Commercial Bridge Loan Seekers, Here Are 5 Cautions With Commercial Bridge Financing
Real Estate

Commercial Bridge Loan Seekers, Here Are 5 Cautions With Commercial Bridge Financing

For many commercial real estate owners or buyers, their needs are virtually ignored by banks. And why not? They get really cheap money (near zero interest rate) from the Federal Reserve that they can buy US Treasury bonds and pocket a good spread with no risk.

As a result, a large number of these entrepreneurs have to take out a commercial bridging loan on their commercial property to sustain themselves for a few years until commercial credit is released or until they sell their property. And while these loans aren’t cheap, they can mean the difference between keeping your property and losing it. However, there are some conditions for these loans or mortgages that a potential borrower should be aware of. Here are 5 critical surveillance outlets you need to be aware of.

1. Prepayment Penalties – A business borrower should try to avoid a loan with a prepayment penalty, as like the subprime mortgage implosion, these penalties can wreak havoc on your future refinancing or refinancing plans. sales. Not having a prepayment penalty gives you much more flexibility.

2. Loan Term – Commercial borrowers need to make sure the term is long enough to move on to the next phase, whether it’s a refinance or a sale. Too short a time frame can lead you back into hot water. If you avoid a prepayment penalty, there is no problem in a term longer than necessary as a type of insurance.

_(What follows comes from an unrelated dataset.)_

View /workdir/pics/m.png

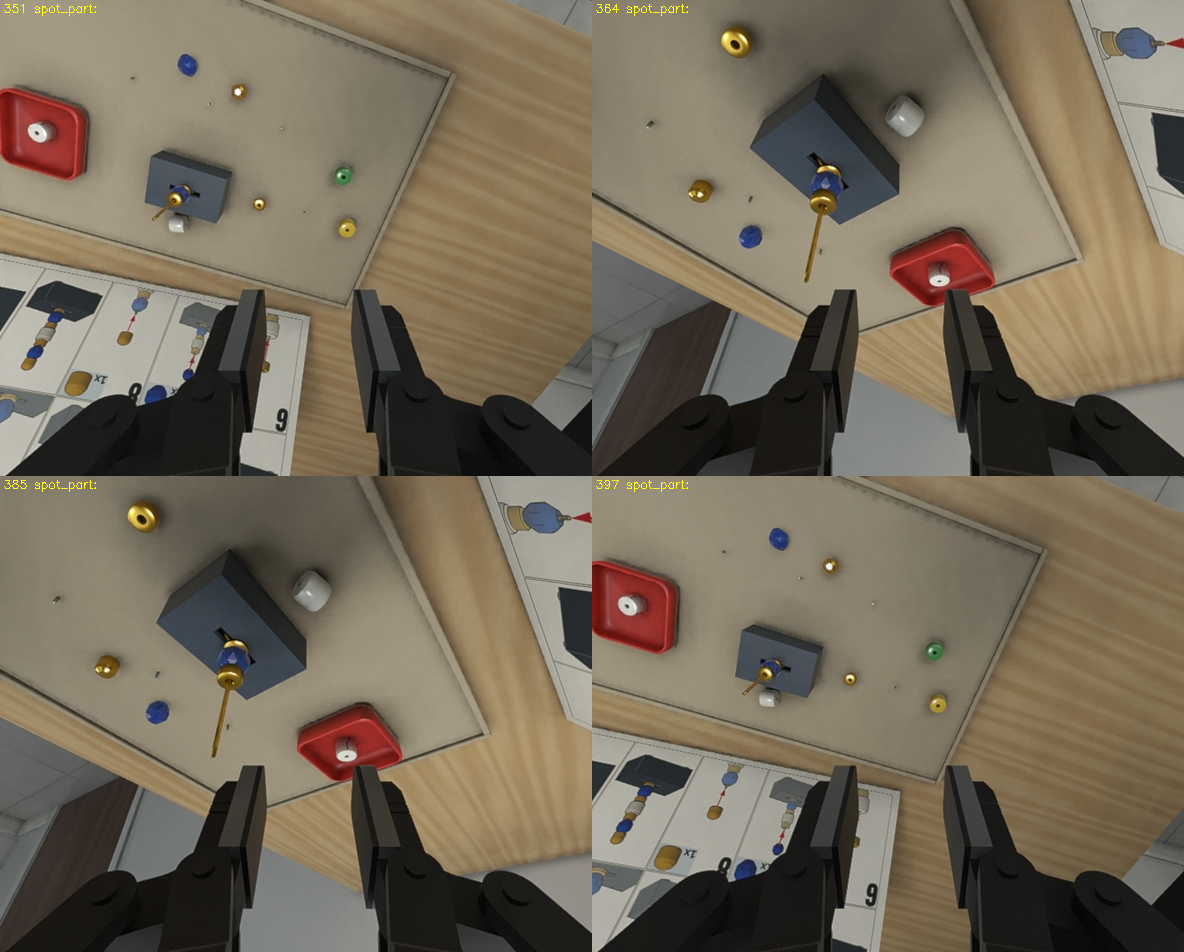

3. Borrow too little: You want to make sure you borrow enough to cover those little (or big) surprises. Again, as in number two above, it’s just good insurance, particularly in these uncertain economic times.

4. Borrowing too much – Yes, I know I just warned you not to borrow too much, but you can easily overdo it and borrow considerably more than you need. If you’re buying or building a commercial building, it’s very easy to borrow enough to cover all those “bells and whistles” that are best done with future cash flow from your property or business.

5. Using the wrong loan structure – A commercial bridging loan can be structured in many ways. Make sure you don’t just take the first loan structure the lender presents to you. Be creative. You may want an experienced third party to help you determine which structure is best for you and your business. Remember, the lender will propose what is best for you. You need to counter with what is best for you and your business if different.

There you have it, 5 things to consider when getting a business bridging loan. Make a note of them and use them when negotiating your bridge financing business terms.